Zobacz wideo Mike Tyson vs Roy Jones Jr. "Ludzie chcą Tysona. Nieważne, ile ma lat"

Organizowaną przez grupę Huck Service Gmbh galę w Braunlage (w walce wieczoru Marco Huck pokonał Dennisa Lewandowskiego) nadzorowała komisja BDB (Bund Deutscher Berufsboxer). Promotorzy Rico Muellera po walce złożyli protest na decyzję sędziów, którzy przyznali po walce zwycięstwo Polakowi na punkty (57-57, 58-56, 58-56).

Menedżer Rico Muellera, Charlie Podehl, zdradził w rozmowie z BOXEN1, że sędziowie BDB uznali jego protest. - Natychmiast po ogłoszeniu decyzji złożyliśmy protest do BDB. Po przeprowadzeniu rozsądnych i rzeczowych rozmów z odpowiedzialnymi osobami, walka została ponownie oceniona przez pięciu niezależnych sędziów wewnątrz BDB. Cała piątka sędziów zobaczyła zwycięstwo Rico Muellera z dwoma punktami - przyznał.

Choć oficjalnej decyzji BDB jeszcze nie ogłoszono, wiele wskazuje na to, że Jackiewicz straci zwycięstwo wywalczone w sobotę. Oficjalnego ogłoszenia tej decyzji należy spodziewać się w ciągu najbliższych kilkudziesięciu godzin.
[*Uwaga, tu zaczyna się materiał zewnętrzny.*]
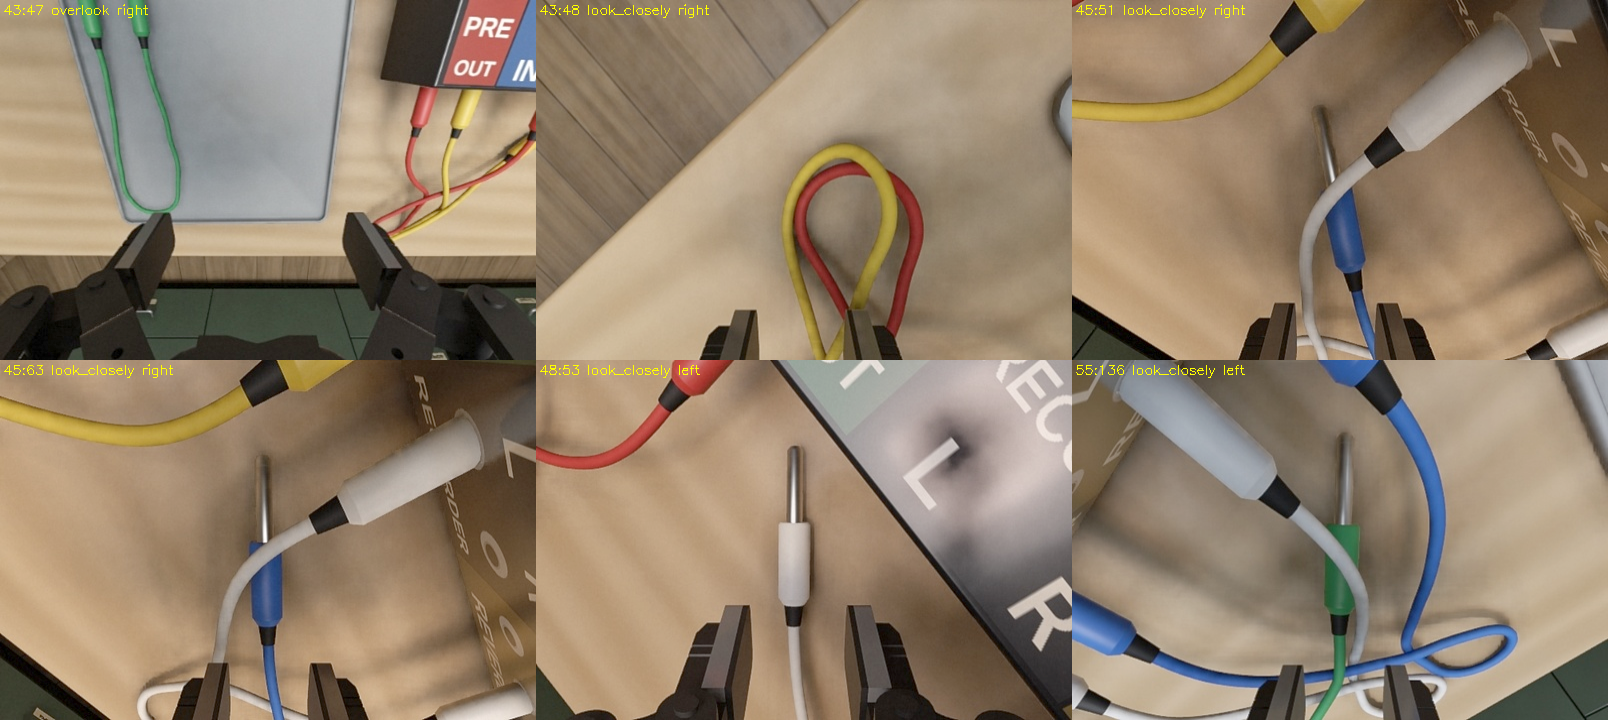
Według niemieckich mediów walka zostanie unieważniona.

Swój komentarz w tej sprawie zamieścił już także w mediach społecznościowych sam Jackiewicz. - Dożyliśmy czasów kiedy to werdykty walk bokserskich podejmowane są korespondencyjnie kilka dni po przy stoliku. Także lejdisy i dżentelmeny ogłaszam, że według 5 NIEzależnych i uczciwych sędziów walkę z Rico Ciperem niestety przegrałem JEB,JEB - napisał polski bokser.